Mahkeme 7/12/2016 tarihinde başvurucu Yusuf Sönmez yönünden davayı kısmen kabul
etmiş, başvurucu Kenan Arslan yönünden ise davayı reddetmiştir. Karar
taraflarca temyiz edilmiştir. Bu arada Mahkemece başvurucuların mal varlığı
üzerindeki ihtiyati haciz tedbiri 20/2/2017 tarihinde kaldırılmış ve bu karar
24/2/2017 tarihinde başvurucular vekiline tebliğ edilmiştir. Daire 27/4/2017
tarihinde Mahkeme kararını onamıştır. Başvurucular onama kararı sonrası
bireysel başvuruda bulunmuştur.
37. Başvurucular; ihtiyati haczin kaldırılması
kararının tebliğinden itibaren otuz gün içinde değil, Dairenin 27/4/2017
tarihindeki onama kararından sonra 18/7/2017 tarihinde bireysel başvuruda
bulunmuştur. Buna karşın başvurucuların ihtiyati haczin kaldırılmasından sonra
bireysel başvuruda bulunmaları beklenecektir. Şöyle ki başvurucuların şikâyete
konu ettikleri ihtiyati haczin uzun sürmesi nedeniyle uğradıkları zararın
giderimine ilişkin herhangi bir hukuk yolu mevcut değildir (benzer yöndeki
değerlendirmeler için bkz. Hesna Funda Baltalı ve Baltalı Gıda Hayvancılık
San. ve Tic. Ltd. Şti., §§ 60-63; İbrahim Geçer, §§ 47-49).
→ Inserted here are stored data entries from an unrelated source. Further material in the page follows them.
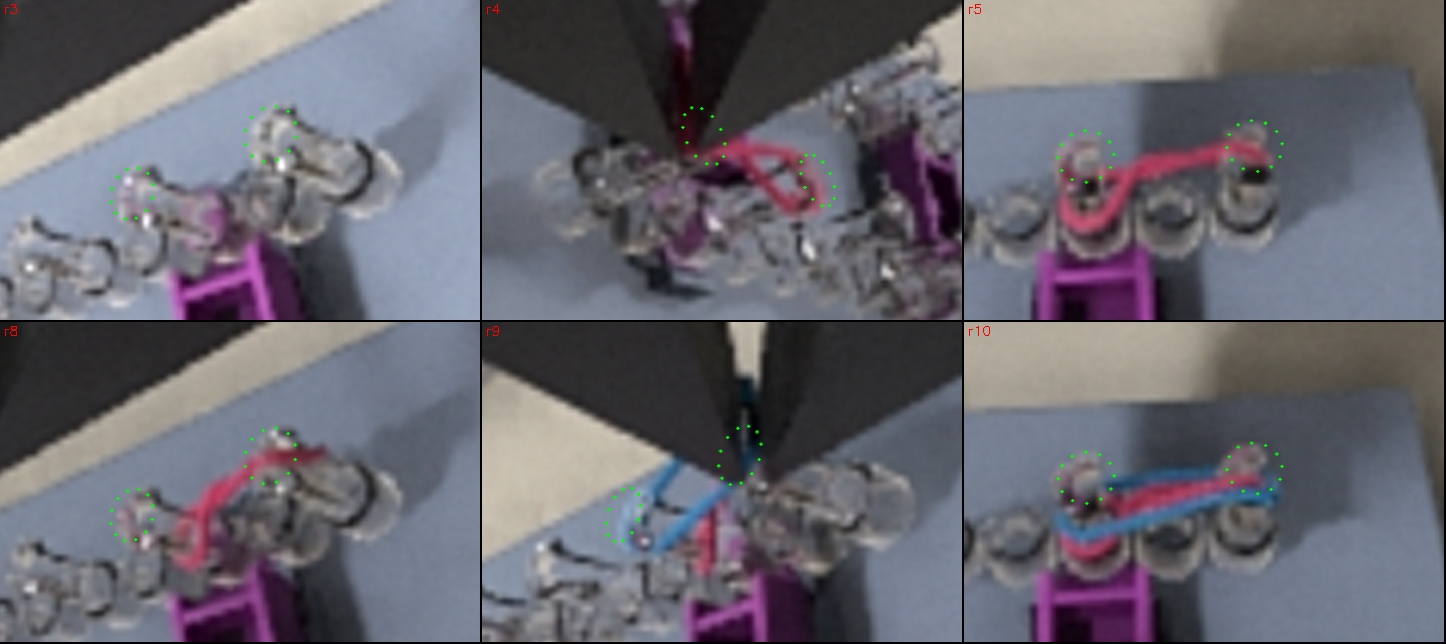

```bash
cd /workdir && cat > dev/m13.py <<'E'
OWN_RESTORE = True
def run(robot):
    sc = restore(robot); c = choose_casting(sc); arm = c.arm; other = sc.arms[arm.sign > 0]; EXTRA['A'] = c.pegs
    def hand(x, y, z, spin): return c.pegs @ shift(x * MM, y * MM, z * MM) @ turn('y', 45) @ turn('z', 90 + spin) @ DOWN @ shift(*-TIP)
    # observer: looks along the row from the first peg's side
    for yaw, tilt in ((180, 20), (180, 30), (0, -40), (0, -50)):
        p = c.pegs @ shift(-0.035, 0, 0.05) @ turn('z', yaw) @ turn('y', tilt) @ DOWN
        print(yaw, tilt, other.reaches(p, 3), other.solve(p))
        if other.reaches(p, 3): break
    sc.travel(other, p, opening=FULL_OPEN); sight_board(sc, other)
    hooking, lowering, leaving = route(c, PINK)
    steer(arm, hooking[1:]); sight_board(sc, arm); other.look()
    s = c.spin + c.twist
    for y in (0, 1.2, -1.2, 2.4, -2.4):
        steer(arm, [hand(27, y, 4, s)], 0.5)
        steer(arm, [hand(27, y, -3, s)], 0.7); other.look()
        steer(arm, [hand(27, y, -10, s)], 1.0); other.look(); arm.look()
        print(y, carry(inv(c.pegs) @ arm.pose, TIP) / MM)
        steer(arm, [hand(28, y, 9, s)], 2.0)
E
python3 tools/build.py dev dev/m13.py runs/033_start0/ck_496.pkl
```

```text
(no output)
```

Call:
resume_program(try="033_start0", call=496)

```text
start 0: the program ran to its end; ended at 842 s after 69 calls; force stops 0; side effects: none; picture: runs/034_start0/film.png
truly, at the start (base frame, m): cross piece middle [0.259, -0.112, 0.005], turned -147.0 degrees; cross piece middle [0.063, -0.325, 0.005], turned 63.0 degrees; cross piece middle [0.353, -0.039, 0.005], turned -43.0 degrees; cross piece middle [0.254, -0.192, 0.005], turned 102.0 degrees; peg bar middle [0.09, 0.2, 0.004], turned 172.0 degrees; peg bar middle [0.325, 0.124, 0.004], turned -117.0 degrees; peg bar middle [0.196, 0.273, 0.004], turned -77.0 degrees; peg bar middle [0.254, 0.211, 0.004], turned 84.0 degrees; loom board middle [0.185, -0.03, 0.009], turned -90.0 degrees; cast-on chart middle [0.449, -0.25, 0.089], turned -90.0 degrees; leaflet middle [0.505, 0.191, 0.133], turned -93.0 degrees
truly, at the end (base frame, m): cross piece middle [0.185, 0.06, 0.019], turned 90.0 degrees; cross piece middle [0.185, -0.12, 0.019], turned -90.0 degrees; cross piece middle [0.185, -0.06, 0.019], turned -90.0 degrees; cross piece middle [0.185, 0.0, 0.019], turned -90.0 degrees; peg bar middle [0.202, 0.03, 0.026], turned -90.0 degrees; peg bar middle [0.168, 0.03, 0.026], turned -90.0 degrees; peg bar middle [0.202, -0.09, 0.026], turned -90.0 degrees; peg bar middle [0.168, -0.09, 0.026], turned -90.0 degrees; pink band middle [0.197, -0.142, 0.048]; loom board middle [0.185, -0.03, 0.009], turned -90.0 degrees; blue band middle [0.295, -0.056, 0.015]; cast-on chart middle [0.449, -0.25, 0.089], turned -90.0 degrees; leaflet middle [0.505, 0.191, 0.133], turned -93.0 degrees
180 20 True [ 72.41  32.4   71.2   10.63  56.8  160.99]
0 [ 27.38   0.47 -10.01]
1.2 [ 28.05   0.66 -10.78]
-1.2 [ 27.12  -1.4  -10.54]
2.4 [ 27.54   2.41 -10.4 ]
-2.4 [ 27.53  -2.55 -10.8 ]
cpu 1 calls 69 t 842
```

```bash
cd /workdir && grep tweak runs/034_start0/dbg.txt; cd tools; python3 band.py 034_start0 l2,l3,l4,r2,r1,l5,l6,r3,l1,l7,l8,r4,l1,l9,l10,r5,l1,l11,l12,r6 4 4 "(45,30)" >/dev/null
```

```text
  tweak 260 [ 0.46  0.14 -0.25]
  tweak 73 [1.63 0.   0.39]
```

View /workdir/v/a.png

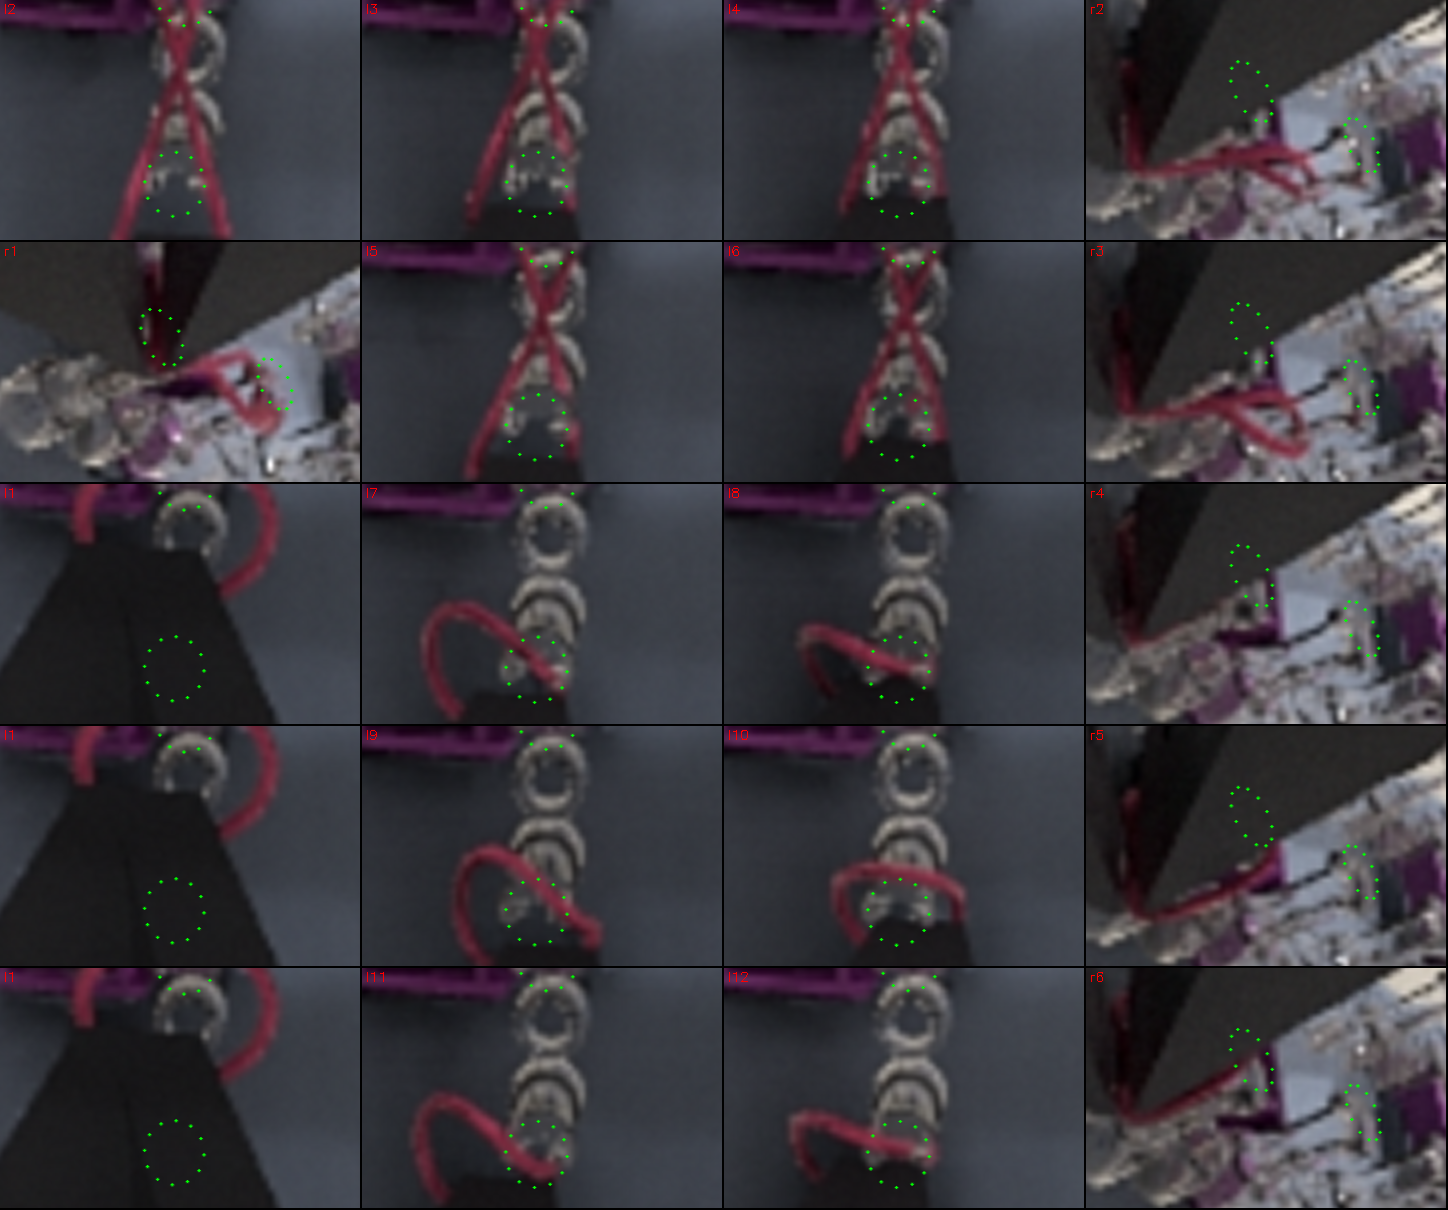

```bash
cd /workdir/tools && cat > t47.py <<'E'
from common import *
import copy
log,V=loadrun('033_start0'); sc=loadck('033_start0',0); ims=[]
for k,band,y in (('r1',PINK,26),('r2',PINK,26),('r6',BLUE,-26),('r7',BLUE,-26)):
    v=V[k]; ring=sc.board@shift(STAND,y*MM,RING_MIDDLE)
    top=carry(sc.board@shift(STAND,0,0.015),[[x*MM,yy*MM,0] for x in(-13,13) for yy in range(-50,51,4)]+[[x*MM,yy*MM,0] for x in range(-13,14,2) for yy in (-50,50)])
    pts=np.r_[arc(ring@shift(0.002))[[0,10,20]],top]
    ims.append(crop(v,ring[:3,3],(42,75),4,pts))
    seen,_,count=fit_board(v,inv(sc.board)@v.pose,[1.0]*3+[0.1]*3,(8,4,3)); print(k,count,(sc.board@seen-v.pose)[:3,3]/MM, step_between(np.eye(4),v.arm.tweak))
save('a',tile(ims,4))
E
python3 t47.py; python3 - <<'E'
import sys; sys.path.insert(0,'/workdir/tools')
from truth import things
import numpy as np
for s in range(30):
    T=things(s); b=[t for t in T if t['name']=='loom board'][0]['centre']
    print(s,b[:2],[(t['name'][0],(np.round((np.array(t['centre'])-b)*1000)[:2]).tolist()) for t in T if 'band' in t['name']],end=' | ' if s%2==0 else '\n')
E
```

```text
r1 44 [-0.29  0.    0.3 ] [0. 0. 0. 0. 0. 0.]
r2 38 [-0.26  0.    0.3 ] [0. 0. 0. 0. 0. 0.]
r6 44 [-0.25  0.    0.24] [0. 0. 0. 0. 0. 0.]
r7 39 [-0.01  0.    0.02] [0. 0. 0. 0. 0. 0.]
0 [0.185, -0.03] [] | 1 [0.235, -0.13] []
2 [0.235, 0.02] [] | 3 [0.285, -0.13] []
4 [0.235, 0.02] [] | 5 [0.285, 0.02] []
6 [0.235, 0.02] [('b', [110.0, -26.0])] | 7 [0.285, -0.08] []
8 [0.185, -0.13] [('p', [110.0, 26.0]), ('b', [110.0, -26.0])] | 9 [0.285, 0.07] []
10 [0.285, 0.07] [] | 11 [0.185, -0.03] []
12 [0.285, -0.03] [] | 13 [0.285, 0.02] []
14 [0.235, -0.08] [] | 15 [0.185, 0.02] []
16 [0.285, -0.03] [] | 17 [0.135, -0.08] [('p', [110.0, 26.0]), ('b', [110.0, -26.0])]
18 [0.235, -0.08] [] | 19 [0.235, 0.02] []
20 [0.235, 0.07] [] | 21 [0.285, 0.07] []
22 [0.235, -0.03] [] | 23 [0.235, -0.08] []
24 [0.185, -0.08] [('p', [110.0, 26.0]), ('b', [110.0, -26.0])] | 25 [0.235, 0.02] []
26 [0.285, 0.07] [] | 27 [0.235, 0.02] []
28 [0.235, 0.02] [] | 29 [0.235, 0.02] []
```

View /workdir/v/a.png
Dolaysısıyla başvurucular yönünden artık kaldırılmış bir ihtiyati haciz kararı
sonrasında nihai kararın beklenmesini gerektirir bir neden kalmamıştır.
38. Tüm bu hususlar gözönüne alındığında; ihtiyati haczin
kaldırılmasına ilişkin ek kararın başvurucular vekiline tebliğ edildiği
24/2/2017 tarihinden itibaren otuz gün içinde bireysel başvuruda bulunulması
gerekirken, bu süre geçtikten sonra 18/7/2017 tarihinde bireysel başvuruda
bulunulduğu anlaşılmıştır.
39. Açıklanan gerekçelerle başvurunun bu kısmının diğer
kabul edilebilirlik koşulları yönünden incelenmeksizin süre aşımı nedeniyle
kabul edilemez olduğuna karar verilmesi gerekir.
VI. HÜKÜM
Açıklanan gerekçelerle;
A. 1. Makul sürede yargılanma hakkının ihlal edildiğine
ilişkin iddianın başvuru yollarının tüketilmemesi nedeniyle KABUL
EDİLEMEZ OLDUĞUNA,
2. Mülkiyet hakkının ihlal edildiğine ilişkin iddianın süre
aşımı nedeniyle KABUL EDİLEMEZ OLDUĞUNA,
B. Yargılama giderlerinin başvurucular üzerinde
BIRAKILMASINA 18/11/2020 tarihinde OYBİRLİĞİYLE karar verildi.